Background Despite recent advancements in HIV management, HIV-1-infected children in sub-Saharan Africa are still vulnerable to vaccine-preventable infections. When vaccinated, these children do not develop normal immune responses and thus may not develop protective immunity. It has previously been shown in HIV-1-infected adults that antibody titers are lower than controls at baseline and that revaccination response is correlated with CD4 count. Therefore, placing children on highly active antiretroviral therapy (HAART) may positively affect their response to revaccination, due to a decrease in viral load and increase in CD4 count.
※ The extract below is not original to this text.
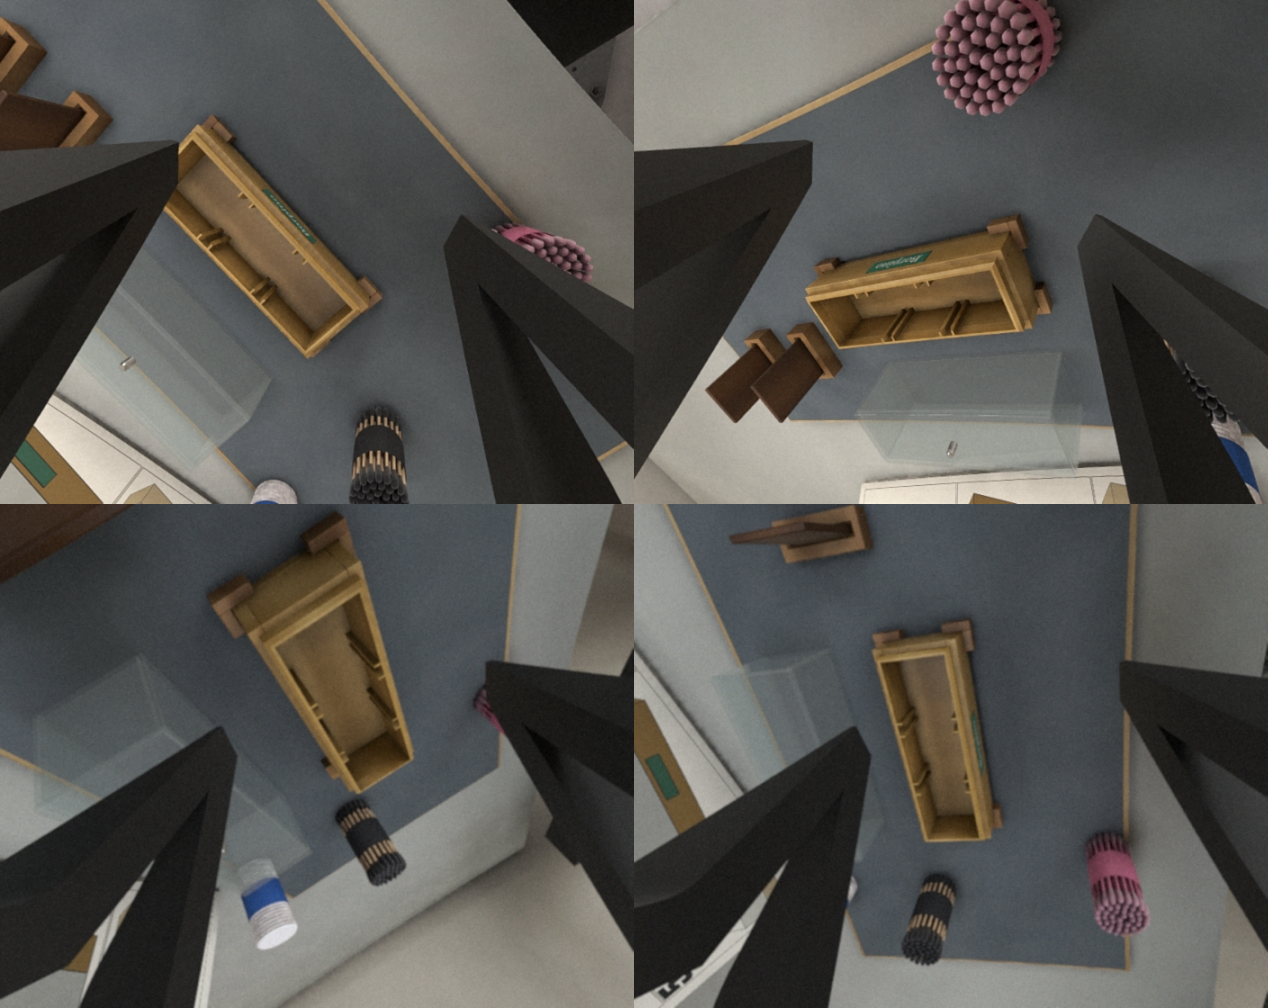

Methods To address the question of how HAART affects vaccine response, it is necessary to first adequately describe baseline antibody levels in this cohort. To do this, children between 2 years and 12 years of age, all of whom are WHO Stage II/III or with CD4 < 15%, are enrolled into a prospective cohort study. Baseline CD4 count, viral load, tetanus and measles antibody titers are assessed and children with negative vaccine titers at 6 months post initiation of HAART are revaccinated at 8 months. Using an indirect ELISA method against tetanus antigen, tetanus antibody titers at baseline have been calculated for a subset of the study population.
Results Of the nine children screened, one (11%) had protective levels of antibodies, while the other eight had borderline levels of protective antibody. These eight children, therefore, will need to have antibody titers checked again at 6 months post initiation of HAART, with the possibility of revaccination at 8 months. Tetanus antibody titers were positively correlated with baseline absolute CD4 count (Pearson, Rho = 0.77, p = .025), but not baseline CD percentage (Rho = 0.28, p = .51).
Conclusions Tetanus titers at baseline are positively correlated with absolute CD4 count at baseline. In the future, we will (1) compare baseline titers with 6-month post HAART initiation titers, (2) correlate baseline and 6-month titers to CD4 counts and viral loads, and (3) correlate revaccination response to CD4 count and viral loads.